Keen was talking about people dealing with emotional issues in their lives through therapy and seminars and self-help books. He noted that he was aware of people who had engaged in such activities for years with no perceptible improvement, yet they persisted. In fact, these activities had become part of the people's identities. What stuck with me was Keen's observation (no pun intended) that though there is value in the therapy and the seminars and such, at some point those engaged in them "need to graduate." They need to move on in their lives to an identity that isn't defined by "healing" or "recovering" -- they need to be persons who have healed or have recovered. I'm not a mental health professional health professional, and I won't even pretend to know the specific circumstances of every person, but I think Kee's statement has a ring of truth to it.

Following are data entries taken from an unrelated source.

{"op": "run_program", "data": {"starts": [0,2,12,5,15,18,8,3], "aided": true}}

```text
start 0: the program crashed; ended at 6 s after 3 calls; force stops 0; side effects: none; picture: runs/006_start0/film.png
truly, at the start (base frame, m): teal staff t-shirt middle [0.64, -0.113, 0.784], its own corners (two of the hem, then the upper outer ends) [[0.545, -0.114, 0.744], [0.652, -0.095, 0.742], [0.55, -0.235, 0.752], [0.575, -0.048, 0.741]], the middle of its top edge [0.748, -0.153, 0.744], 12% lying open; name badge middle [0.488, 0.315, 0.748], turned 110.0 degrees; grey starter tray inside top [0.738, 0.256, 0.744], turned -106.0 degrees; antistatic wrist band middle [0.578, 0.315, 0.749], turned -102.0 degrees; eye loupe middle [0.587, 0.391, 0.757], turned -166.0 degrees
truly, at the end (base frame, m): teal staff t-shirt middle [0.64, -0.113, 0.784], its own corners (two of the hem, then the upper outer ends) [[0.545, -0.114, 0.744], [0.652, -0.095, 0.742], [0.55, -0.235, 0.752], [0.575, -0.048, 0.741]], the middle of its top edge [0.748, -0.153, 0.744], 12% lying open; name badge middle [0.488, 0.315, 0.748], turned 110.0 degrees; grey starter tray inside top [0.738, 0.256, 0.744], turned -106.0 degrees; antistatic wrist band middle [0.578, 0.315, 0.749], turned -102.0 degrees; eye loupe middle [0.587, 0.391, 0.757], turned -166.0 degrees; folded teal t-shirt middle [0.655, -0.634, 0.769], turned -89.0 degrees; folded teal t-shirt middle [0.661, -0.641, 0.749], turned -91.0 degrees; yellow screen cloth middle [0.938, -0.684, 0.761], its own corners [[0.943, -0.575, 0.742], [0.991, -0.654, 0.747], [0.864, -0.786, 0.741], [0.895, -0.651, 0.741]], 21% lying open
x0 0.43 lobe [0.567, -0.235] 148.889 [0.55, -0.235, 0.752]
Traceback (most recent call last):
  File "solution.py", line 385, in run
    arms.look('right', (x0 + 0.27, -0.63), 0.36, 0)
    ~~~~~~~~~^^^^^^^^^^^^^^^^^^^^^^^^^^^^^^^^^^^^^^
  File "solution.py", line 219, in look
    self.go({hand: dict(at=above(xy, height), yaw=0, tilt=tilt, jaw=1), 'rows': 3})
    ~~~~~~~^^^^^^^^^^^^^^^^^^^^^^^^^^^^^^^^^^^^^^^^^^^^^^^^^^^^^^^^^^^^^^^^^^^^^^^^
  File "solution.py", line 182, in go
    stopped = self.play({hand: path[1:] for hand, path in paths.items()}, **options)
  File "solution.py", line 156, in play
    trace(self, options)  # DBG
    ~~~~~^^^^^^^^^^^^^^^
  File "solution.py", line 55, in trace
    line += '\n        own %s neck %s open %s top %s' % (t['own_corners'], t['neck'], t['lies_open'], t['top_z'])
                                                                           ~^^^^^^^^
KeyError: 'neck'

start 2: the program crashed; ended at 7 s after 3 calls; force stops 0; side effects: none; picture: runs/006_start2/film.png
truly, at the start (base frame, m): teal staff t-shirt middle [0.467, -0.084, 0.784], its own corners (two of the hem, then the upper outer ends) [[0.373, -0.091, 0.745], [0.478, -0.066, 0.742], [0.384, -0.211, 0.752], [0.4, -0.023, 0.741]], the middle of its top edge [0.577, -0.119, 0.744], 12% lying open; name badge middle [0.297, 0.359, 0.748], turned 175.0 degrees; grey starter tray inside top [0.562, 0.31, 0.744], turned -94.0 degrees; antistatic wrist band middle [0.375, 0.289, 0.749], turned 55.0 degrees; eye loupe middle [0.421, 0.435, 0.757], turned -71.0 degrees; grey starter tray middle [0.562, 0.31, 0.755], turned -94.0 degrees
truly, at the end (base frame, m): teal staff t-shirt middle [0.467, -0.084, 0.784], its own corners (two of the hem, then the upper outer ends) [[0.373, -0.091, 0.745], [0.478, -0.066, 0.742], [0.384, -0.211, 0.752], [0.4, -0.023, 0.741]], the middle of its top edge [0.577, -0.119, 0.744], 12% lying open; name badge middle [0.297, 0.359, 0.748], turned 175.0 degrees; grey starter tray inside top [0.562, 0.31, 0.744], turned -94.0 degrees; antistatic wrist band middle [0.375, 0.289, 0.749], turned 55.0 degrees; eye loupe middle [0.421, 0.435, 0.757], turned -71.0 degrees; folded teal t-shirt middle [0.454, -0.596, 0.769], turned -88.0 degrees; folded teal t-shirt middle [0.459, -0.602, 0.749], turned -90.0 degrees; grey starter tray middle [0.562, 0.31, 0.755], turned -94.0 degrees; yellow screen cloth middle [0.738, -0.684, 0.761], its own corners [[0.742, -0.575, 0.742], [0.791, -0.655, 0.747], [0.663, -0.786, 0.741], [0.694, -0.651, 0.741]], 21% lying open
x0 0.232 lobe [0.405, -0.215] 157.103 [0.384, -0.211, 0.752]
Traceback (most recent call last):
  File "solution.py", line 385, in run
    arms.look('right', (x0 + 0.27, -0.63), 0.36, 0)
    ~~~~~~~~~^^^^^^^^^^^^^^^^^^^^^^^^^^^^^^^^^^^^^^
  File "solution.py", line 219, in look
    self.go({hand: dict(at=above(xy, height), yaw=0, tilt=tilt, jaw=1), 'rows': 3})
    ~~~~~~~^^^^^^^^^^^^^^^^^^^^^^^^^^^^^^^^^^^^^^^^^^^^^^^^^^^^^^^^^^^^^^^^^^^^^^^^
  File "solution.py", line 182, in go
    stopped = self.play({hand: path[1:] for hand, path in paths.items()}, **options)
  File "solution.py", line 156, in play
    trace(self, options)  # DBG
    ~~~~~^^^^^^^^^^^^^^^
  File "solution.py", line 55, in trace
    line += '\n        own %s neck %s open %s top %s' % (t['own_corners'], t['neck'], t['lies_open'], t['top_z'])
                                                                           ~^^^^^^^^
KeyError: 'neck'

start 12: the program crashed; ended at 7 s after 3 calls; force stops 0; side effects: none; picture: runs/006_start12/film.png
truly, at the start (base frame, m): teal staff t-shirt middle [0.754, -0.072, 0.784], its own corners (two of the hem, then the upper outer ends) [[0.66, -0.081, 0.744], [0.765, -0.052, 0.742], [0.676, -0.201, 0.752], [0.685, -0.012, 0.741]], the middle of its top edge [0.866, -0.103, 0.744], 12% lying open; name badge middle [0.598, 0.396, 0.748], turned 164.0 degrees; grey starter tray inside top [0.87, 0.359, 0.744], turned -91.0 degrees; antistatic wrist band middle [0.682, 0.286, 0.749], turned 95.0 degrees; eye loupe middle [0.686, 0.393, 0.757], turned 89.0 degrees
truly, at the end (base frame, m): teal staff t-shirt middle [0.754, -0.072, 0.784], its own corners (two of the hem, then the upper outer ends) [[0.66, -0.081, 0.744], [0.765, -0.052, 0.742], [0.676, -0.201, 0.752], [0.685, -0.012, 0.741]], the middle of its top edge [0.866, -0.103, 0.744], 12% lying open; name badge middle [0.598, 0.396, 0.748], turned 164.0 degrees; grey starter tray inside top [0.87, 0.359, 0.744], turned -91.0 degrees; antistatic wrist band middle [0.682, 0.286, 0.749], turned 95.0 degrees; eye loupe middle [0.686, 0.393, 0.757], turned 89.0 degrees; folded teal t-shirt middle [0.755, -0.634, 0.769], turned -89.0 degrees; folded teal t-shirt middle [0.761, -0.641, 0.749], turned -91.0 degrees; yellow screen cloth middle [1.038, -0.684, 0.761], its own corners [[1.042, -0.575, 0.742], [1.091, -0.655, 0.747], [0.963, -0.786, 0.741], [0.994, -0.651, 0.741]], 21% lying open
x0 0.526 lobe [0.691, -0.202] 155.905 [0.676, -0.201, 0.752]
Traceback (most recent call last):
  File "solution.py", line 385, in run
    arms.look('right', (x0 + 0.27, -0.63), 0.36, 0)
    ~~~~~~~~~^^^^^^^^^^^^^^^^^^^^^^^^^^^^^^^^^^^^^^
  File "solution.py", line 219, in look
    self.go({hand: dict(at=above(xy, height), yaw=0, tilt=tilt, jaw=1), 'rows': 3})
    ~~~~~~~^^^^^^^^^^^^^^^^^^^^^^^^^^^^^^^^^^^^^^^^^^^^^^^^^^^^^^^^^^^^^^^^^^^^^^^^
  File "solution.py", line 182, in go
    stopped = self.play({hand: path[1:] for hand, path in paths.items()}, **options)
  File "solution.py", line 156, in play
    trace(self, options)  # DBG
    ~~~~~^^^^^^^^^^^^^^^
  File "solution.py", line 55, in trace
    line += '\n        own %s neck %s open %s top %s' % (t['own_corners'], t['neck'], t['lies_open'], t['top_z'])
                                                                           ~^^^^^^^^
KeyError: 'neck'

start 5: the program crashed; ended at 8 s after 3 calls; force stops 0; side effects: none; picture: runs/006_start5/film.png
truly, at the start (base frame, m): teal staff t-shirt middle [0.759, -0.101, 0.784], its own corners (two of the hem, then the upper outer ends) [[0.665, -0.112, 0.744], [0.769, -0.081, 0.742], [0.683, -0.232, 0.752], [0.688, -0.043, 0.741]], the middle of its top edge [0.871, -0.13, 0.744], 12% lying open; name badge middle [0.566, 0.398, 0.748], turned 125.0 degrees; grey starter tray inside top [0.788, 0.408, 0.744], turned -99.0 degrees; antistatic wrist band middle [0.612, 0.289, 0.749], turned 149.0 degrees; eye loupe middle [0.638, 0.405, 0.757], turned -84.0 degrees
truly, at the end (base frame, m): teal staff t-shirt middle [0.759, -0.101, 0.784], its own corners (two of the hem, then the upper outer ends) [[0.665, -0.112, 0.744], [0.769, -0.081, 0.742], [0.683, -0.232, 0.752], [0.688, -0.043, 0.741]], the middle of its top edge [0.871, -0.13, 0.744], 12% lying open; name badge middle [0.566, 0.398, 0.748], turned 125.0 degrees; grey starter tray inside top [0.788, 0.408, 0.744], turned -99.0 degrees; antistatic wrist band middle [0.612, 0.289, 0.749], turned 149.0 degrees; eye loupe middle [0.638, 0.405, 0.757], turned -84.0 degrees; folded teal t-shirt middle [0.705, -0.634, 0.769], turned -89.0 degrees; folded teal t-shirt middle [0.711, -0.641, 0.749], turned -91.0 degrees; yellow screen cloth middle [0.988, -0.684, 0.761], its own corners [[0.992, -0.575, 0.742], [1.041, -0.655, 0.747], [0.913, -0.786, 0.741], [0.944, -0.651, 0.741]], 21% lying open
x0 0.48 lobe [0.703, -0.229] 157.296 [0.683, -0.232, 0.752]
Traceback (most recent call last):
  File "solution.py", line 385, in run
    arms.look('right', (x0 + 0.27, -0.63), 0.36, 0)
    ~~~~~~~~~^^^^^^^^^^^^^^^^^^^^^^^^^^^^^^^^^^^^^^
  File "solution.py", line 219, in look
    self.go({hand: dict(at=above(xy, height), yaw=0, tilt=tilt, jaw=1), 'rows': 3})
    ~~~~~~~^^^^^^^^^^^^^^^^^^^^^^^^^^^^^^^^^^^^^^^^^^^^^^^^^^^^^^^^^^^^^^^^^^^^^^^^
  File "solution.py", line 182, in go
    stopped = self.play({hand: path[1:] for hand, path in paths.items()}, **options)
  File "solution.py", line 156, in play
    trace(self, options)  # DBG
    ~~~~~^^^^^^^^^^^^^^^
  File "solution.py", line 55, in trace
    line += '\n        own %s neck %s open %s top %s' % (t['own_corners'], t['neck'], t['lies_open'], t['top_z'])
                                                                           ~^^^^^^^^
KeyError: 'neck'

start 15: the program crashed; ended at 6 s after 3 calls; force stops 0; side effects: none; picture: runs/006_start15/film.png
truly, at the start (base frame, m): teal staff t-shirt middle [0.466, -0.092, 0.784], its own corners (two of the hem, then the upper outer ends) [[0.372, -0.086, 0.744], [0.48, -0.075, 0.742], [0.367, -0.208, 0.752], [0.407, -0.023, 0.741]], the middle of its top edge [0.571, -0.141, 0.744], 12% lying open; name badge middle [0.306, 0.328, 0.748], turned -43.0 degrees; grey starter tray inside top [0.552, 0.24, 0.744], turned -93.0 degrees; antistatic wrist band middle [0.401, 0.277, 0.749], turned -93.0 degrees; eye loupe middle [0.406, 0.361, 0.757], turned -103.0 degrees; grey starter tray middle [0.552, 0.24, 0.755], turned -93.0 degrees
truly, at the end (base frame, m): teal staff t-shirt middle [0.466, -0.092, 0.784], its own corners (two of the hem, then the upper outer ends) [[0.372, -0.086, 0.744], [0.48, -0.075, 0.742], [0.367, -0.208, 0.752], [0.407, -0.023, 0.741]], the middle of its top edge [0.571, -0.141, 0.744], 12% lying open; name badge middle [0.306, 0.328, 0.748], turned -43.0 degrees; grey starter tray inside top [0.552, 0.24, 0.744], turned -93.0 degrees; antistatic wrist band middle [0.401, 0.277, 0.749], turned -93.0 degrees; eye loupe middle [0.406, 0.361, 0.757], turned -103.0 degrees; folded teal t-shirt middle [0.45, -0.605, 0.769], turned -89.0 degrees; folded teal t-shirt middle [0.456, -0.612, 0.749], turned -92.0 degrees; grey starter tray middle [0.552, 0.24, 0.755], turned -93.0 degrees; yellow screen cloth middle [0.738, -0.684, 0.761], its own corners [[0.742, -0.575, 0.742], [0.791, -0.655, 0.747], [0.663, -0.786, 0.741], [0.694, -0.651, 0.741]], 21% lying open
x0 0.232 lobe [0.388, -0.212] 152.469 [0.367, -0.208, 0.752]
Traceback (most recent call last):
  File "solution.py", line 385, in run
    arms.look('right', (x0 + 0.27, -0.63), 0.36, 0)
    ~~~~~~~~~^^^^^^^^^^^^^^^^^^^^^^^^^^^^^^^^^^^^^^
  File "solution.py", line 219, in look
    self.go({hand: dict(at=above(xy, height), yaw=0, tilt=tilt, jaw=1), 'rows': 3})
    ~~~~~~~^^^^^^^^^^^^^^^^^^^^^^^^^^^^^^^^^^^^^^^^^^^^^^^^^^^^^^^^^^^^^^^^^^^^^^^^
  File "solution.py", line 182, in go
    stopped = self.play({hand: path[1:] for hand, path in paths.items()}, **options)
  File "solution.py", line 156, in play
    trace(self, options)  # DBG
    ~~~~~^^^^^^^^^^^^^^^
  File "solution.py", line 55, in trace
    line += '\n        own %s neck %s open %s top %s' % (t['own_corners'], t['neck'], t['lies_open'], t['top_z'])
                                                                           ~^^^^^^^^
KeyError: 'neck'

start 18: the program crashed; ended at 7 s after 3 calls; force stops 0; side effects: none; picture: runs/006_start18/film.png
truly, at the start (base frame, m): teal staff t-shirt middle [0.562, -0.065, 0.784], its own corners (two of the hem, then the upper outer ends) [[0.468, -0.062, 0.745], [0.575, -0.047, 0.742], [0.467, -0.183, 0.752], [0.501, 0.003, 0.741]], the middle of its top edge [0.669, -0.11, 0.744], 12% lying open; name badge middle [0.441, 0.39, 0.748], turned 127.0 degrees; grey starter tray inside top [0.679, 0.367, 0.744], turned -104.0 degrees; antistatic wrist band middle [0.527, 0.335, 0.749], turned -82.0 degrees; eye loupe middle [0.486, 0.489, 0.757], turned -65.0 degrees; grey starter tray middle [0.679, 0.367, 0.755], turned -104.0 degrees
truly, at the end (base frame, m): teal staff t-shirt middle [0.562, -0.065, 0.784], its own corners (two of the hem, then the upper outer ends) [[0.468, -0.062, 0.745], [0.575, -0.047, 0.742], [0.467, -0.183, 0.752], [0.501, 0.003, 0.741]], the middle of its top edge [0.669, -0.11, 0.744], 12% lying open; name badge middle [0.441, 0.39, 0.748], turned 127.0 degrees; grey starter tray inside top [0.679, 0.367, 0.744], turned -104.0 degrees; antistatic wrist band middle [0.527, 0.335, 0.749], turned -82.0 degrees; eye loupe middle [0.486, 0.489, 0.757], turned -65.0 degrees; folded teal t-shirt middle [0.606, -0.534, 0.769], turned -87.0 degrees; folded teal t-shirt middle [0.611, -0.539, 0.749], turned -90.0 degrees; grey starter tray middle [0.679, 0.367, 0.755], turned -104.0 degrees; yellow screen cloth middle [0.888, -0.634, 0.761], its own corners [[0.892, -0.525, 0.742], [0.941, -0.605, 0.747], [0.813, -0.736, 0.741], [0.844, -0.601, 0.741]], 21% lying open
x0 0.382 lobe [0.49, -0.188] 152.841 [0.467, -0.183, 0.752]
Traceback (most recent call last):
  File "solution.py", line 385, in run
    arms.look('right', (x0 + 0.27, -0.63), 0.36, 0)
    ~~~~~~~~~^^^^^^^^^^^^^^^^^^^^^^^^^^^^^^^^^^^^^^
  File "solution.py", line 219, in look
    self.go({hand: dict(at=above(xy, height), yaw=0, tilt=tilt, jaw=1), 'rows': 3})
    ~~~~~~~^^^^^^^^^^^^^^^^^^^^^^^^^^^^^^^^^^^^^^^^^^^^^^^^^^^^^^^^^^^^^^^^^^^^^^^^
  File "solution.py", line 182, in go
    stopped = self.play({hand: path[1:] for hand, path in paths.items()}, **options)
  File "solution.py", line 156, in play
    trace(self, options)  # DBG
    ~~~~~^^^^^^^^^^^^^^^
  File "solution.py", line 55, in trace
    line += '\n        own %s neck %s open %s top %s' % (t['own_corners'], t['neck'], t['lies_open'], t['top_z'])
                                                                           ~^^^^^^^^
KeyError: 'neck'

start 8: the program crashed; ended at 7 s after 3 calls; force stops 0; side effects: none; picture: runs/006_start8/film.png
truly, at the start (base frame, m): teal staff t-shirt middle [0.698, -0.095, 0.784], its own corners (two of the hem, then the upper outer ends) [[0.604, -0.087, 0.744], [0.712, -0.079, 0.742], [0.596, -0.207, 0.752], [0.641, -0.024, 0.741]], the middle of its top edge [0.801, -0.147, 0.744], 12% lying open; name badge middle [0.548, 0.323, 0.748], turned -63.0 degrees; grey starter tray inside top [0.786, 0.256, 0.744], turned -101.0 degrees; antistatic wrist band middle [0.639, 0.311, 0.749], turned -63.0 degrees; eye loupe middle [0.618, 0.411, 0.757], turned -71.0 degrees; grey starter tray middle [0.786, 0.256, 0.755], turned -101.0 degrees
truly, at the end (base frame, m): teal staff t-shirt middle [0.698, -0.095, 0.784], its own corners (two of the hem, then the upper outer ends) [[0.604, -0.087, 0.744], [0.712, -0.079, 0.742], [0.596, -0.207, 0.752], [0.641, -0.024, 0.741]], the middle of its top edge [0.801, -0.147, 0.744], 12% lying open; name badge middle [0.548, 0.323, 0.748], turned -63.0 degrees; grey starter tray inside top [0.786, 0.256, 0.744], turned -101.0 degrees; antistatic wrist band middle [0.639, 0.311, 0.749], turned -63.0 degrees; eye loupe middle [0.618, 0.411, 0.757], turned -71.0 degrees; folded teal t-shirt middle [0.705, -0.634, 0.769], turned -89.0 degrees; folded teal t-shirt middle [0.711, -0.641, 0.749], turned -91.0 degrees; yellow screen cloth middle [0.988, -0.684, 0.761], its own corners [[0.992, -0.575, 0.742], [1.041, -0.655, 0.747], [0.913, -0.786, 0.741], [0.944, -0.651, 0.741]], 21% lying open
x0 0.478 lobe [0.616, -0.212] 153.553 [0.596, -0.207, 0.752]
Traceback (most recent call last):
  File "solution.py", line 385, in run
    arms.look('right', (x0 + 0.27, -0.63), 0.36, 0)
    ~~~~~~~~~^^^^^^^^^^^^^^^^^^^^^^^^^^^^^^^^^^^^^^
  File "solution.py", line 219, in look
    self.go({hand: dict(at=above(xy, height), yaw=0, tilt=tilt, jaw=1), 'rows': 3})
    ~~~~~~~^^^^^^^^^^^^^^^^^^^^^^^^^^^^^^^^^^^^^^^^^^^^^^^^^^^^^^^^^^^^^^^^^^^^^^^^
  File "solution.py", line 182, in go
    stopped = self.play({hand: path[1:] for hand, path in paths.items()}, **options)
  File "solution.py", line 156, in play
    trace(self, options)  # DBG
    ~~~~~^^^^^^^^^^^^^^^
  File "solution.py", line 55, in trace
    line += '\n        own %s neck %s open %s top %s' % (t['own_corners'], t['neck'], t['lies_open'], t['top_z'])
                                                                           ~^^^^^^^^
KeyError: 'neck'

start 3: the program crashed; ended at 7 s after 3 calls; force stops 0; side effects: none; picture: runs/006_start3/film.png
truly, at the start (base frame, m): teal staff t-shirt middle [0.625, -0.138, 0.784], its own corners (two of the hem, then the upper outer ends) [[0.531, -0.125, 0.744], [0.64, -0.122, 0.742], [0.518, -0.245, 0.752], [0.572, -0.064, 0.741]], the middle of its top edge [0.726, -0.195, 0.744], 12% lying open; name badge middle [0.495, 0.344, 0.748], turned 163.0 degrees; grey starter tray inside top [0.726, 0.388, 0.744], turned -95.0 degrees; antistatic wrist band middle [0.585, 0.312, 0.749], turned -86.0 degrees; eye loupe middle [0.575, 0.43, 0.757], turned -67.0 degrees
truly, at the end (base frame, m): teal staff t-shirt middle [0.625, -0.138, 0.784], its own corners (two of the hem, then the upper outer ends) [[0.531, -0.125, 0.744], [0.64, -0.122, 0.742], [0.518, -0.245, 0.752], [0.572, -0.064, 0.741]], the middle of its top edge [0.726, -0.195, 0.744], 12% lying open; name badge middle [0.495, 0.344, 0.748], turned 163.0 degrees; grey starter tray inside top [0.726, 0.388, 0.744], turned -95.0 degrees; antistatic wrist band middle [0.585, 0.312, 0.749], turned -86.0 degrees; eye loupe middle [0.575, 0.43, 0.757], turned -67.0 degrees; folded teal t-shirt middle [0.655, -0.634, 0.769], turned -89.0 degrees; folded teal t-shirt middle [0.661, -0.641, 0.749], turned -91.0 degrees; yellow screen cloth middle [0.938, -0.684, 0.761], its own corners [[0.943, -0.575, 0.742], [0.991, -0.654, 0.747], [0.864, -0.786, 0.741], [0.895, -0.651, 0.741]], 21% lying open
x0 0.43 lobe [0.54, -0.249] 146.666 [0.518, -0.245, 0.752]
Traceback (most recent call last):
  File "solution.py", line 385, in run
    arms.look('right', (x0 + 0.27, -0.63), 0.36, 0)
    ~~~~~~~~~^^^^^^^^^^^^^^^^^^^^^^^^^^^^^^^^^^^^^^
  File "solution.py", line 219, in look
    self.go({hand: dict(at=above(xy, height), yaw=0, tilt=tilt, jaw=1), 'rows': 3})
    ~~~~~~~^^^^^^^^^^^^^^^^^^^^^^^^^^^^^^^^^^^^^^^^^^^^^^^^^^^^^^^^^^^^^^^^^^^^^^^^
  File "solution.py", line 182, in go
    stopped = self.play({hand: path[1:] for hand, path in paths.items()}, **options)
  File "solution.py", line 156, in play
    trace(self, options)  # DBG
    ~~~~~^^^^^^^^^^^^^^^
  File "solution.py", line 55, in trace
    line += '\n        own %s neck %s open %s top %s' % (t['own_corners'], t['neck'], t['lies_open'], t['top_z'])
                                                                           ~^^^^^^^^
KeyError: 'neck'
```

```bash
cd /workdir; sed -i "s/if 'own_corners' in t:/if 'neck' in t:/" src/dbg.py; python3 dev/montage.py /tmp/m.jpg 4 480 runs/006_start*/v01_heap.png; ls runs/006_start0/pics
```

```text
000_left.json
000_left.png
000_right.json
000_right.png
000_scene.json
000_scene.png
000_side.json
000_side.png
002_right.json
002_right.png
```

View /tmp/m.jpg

What brought this to mind was a conversation with a friend about single people . . . specifically, people who married and subsequently divorced. Again, I don't know everyone's circumstances, but I am one of those people, so I do understand something about the matter. It seems to me that some of these people get stuck in the "divorced person" stage and never graduate. I don't mean they don't get un-divorced (though some do, reconciling with the spouse whom they divorced) or that they remarry (though some do). I mean they continue to wear that big "D" prominently on their chests, so that all will know. It is an integral part of their identities. This allows some to continue being victims, and to continue telling the world that they are. Someone divorced me or did something to me that made divorce an option . . . and here's who it was and what they did to me and how I feel about them (not usually warm and fuzzy). I don't think this is healthy. And I don't think it's the way God intends them (or me or you) to live.

I don't have "book, chapter, and verse" for this, but I think there's a better way, a way God took me (though I didn't detect the movement except in retrospect). God took me through "recovering" into "recovered," through "healing" into "healed." I graduated. I moved from being a divorced person to being a single person and finally to being just a person. I'm not un-divorced, nor have I remarried. But the divorce that broke my family apart (and, granted, still affects our lives) no longer defines me. I'm forgiven and I'm released from the burden. Child of God and follower of Jesus -- that's my identity.